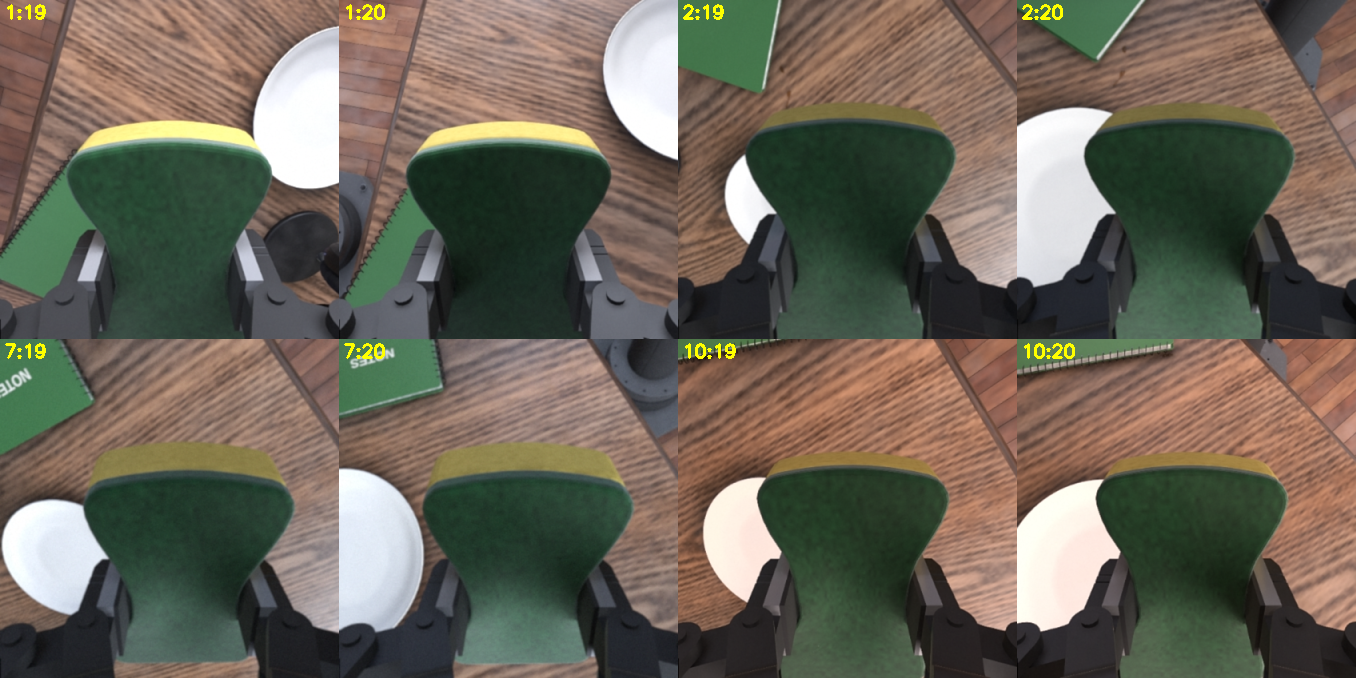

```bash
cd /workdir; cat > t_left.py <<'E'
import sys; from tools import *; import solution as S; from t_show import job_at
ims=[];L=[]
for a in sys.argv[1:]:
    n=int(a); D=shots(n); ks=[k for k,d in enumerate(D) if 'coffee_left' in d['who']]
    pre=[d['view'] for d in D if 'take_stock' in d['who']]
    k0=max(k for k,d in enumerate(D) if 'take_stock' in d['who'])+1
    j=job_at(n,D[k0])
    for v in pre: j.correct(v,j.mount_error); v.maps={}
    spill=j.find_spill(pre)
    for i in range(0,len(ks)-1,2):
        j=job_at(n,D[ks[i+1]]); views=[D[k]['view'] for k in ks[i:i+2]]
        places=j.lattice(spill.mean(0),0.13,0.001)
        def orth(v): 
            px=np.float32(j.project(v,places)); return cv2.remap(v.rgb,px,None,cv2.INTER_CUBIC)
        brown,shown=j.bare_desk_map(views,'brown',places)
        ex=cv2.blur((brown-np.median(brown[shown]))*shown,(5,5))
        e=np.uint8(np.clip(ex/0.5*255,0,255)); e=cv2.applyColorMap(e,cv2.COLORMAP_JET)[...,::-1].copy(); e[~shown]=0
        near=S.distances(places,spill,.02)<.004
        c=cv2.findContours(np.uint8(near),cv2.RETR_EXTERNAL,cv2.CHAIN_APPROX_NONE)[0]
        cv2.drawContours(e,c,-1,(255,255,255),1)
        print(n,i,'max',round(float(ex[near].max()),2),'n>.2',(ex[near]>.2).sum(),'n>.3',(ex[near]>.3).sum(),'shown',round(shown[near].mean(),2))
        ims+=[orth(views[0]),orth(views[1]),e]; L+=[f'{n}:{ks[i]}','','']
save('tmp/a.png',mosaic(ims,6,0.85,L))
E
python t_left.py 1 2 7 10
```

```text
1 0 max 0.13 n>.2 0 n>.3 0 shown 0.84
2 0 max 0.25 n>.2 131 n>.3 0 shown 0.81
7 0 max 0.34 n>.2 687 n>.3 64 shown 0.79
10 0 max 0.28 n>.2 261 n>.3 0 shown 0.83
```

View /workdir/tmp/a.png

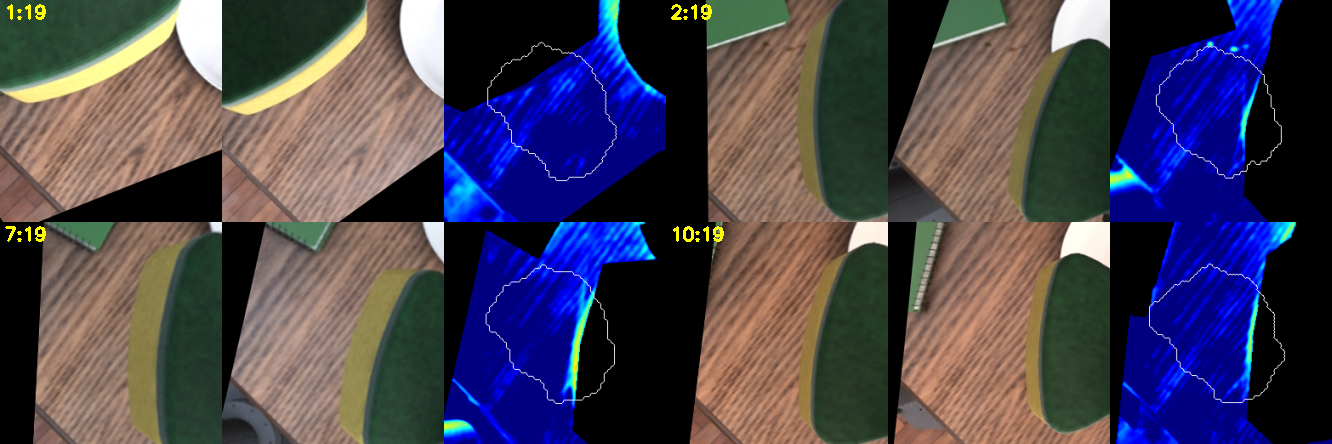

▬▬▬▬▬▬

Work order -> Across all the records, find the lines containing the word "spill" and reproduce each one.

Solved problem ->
    spill=j.find_spill(pre)
        places=j.lattice(spill.mean(0),0.13,0.001)
        near=S.distances(places,spill,.02)<.004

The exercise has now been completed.